A confusão no cenário macroeconômico tem dificultado uma retomada mais robusta das rodadas de investimentos em startups do Brasil e da América Latina. Por outro lado, empresas com modelos de negócios consolidados e rentáveis têm aproveitado o momento para captar cheques maiores e consolidar o mercado.

Essas são as principais conclusões do Inside VC, levantamento produzido pelo Distrito a respeito das atividades de venture capital na região, obtido com exclusividade pelo NeoFeed.

No primeiro trimestre, as startups latino-americanas captaram cerca de US$ 767,4 milhões em 125 rodadas, representando quedas de 6,7% e de 34,2% em relação ao que foi registrado no mesmo período de 2024, respectivamente.

Segundo Victor Harano, gerente de research do Distrito, o primeiro trimestre costuma ser marcado por uma desaceleração na quantidade de operações. Mas ele destaca que o cenário macroeconômico acabou pesando nas decisões de aportes por parte de fundos de venture capital (VC).

“Vemos os investidores esperando um pouco neste momento inicial, em que existe ruído maior, para entender qual o cenário de 2025 e aí sim voltar a alocar capital de forma mais robusta”, diz.

O Brasil, que respondeu 65% das rodadas e aproximadamente 48,4% do volume investido na região, registrou resultados mistos. Enquanto o número de rodadas caiu 27,7%, para 81, o volume aportado aumentou em 5%, para US$ 371,7 milhões, desenvolvimento que pode ser em parte explicado pela maturação do ecossistema local.

A principal operação de uma startup brasileira no período foi o investimento de US$ 40 milhões na Music.AI, startup que desenvolveu uma plataforma B2B de inteligência artificial (IA) para música e áudio. Na América Latina, a maior operação foi fintech mexicana Plata, de US$ 160 milhões.

Apesar do número menor de deals no primeiro trimestre no Brasil e na América Latina, Harano destaca que muitas das operações que saíram atraíram cheques altos.
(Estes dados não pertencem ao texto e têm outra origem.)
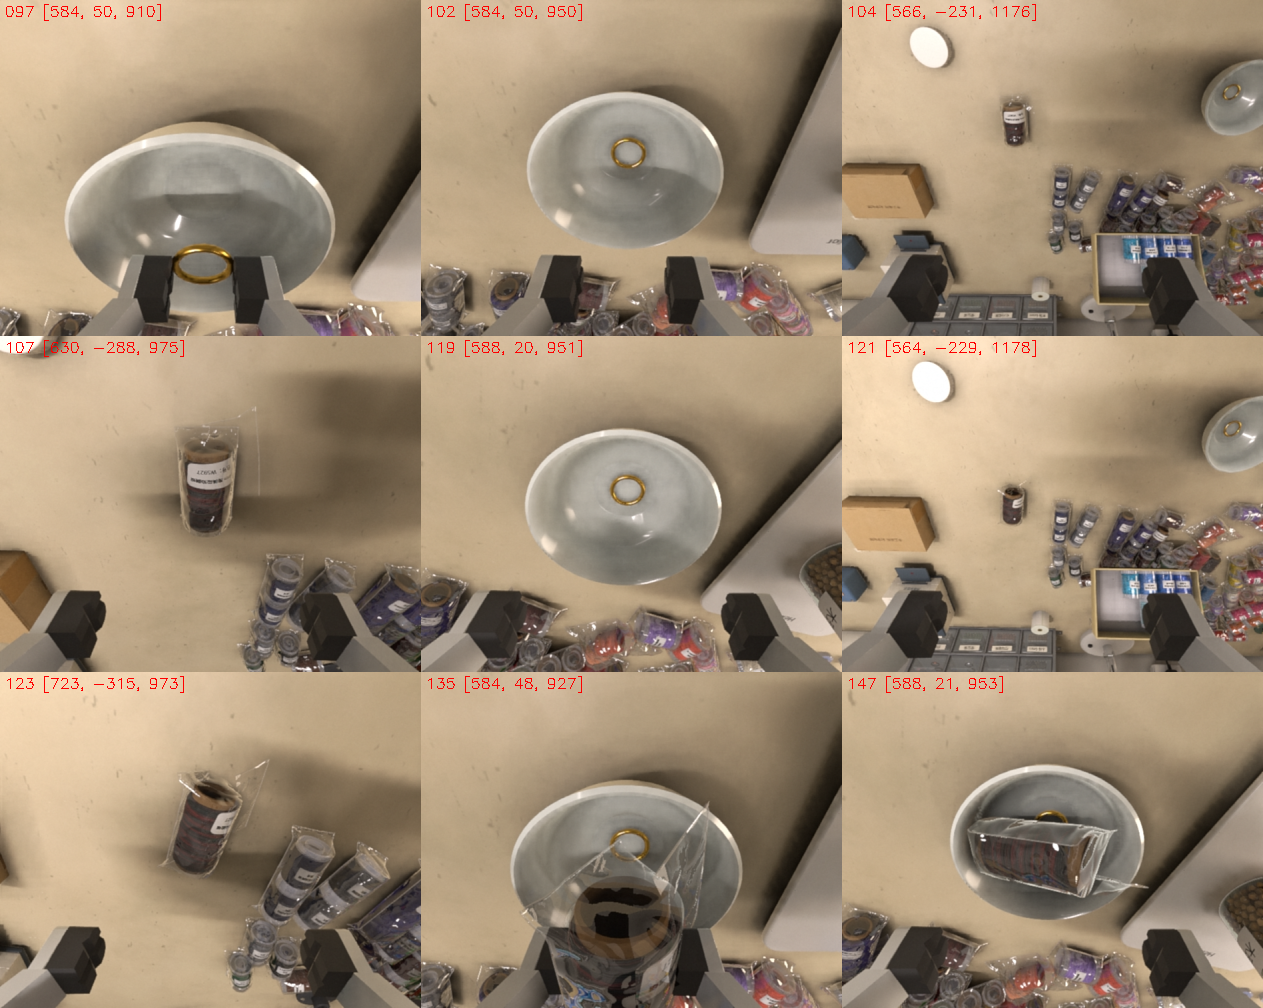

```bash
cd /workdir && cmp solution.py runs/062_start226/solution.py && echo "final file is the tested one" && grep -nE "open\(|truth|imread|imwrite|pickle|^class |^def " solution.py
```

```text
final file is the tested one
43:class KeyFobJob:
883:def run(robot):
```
Segundo o levantamento, no primeiro trimestre deste ano, a média dos cheques assinados em aportes em early stage na região foram 16,3% superiores aos registrados no mesmo período de 2024. O mesmo ocorreu nas séries A e B – 41,6% e 5%, respectivamente.

Isso é consequência desse cenário mais adverso, em que os investidores buscam empresas com modelo de negócios provados e rentáveis. Muitas startups estão segurando suas rodadas para melhorarem sua situação e conseguirem cheques mais gordos.

“As startups que conseguiram ultrapassar esse inverno mais duro dos financiamentos chegaram apresentando units economics mais sólidos, sendo muito mais atrativas aos investidores”, diz. “A régua subiu e essas empresas, quando saem para captar, conseguem emplacar rodadas mais sólidas.”

Se o cenário atual pesa sobre a quantidade e o volume de captações, ele tem sido favorável para M&As. O levantamento do Distrito mostra que, nos primeiros três meses do ano, houve um total de 58 operações na América Latina, alta de 35%, sendo que todas foram aquisições. No Brasil, foram apuradas 53 transações no começo do ano, alta de 35%.

Segundo Harano, o ambiente mais “árido” para captação abre caminho para players melhor posicionados consolidar o mercado. “As startups que têm dificuldade de captar ou têm um modelo de negócios mais intensivo em capital, que necessitam de um crescimento muito maior para se estabelecerem, acabam virando alvo de aquisições”, diz.

Ao contrário do visto até 2023, quando as grandes empresas eram quem estavam do lado comprador para avançar na estratégia de inovação digital, quem comandará essa consolidação serão as startups, especialmente aquelas que passaram pelos chamados megarounds, aportes acima de US$ 100 milhões.

Para Harano, essas grandes startups devem partir para aquisições ao longo do ano para incorporar concorrentes que possuem bons produtos e ampla base de clientes e também agregar novas funcionalidades aos seus produtos. Neste sentido, a inteligência artificial (IA) é um catalisador para M&As.

O movimento de consolidação do mercado tem o objetivo de preparar as companhias para quando a janela de IPO se abrir, algo que ainda deve levar entre dois e três anos. “Quando a janela de IPO abrir, essas companhias terão uma gama de produtos mais completa para que, no roadshow, tenham uma boa chance de fazer uma boa estreia no mercado”, diz Harano.